In the capital, developers were at work. The Dowager Duchess of Bedford approved plans for Bedford Square in 1774; shortly afterwards, work began on Manchester Square. New turnpike roads encouraged Britons to travel: Dr Johnson’s biographer James Boswell recorded that the journey from Edinburgh to London could now be accomplished in merely five days. London’s shops were the wonder of visiting foreigners. By the final quarter of the 18th century, political stability, a financial revolution facilitated by the establishment of the Bank of England in 1694, expanding trade both at home and abroad — including as a result of gains made in the War of the Spanish Succession and the Seven Years’ War — and burgeoning technological innovation, from ceramics manufacture to steam engines, appeared to guarantee the prosperity of a nation of property owners and shopkeepers.

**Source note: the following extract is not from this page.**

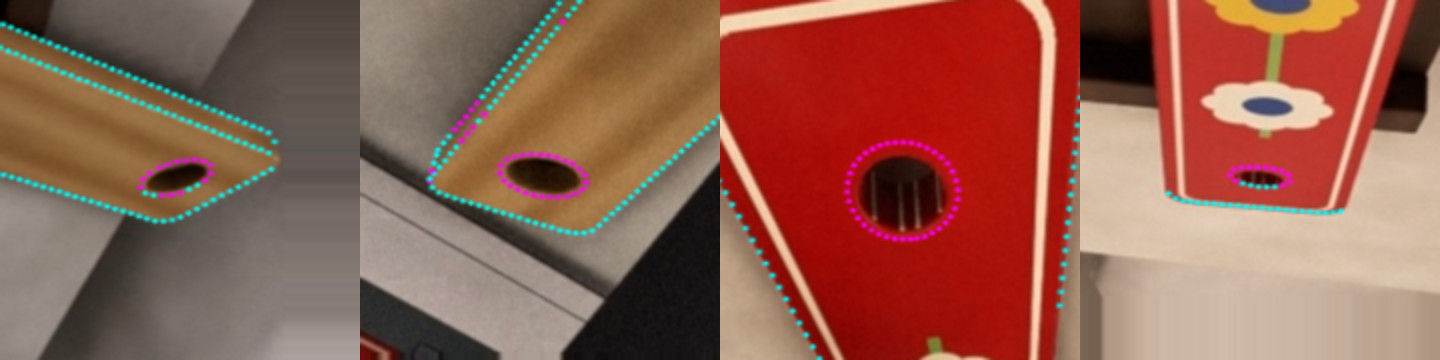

Britain 250 years ago was boisterous, thriving and confident, its national character, in the words of one historian, ‘vital, tough, vigorous and enterprising’. Uxorious, dutiful and stolid, George III commanded widespread affection.

Overseas, British power continued to grow. Five years after his discovery of Australia, in July 1775, Capt James Cook returned from a government-sponsored circumnavigation of the southern hemisphere. Pride in Cook’s achievement would go some way to balancing anxiety at rebellion in Britain’s 13 colonies across the pond that, eight years later, led to American independence.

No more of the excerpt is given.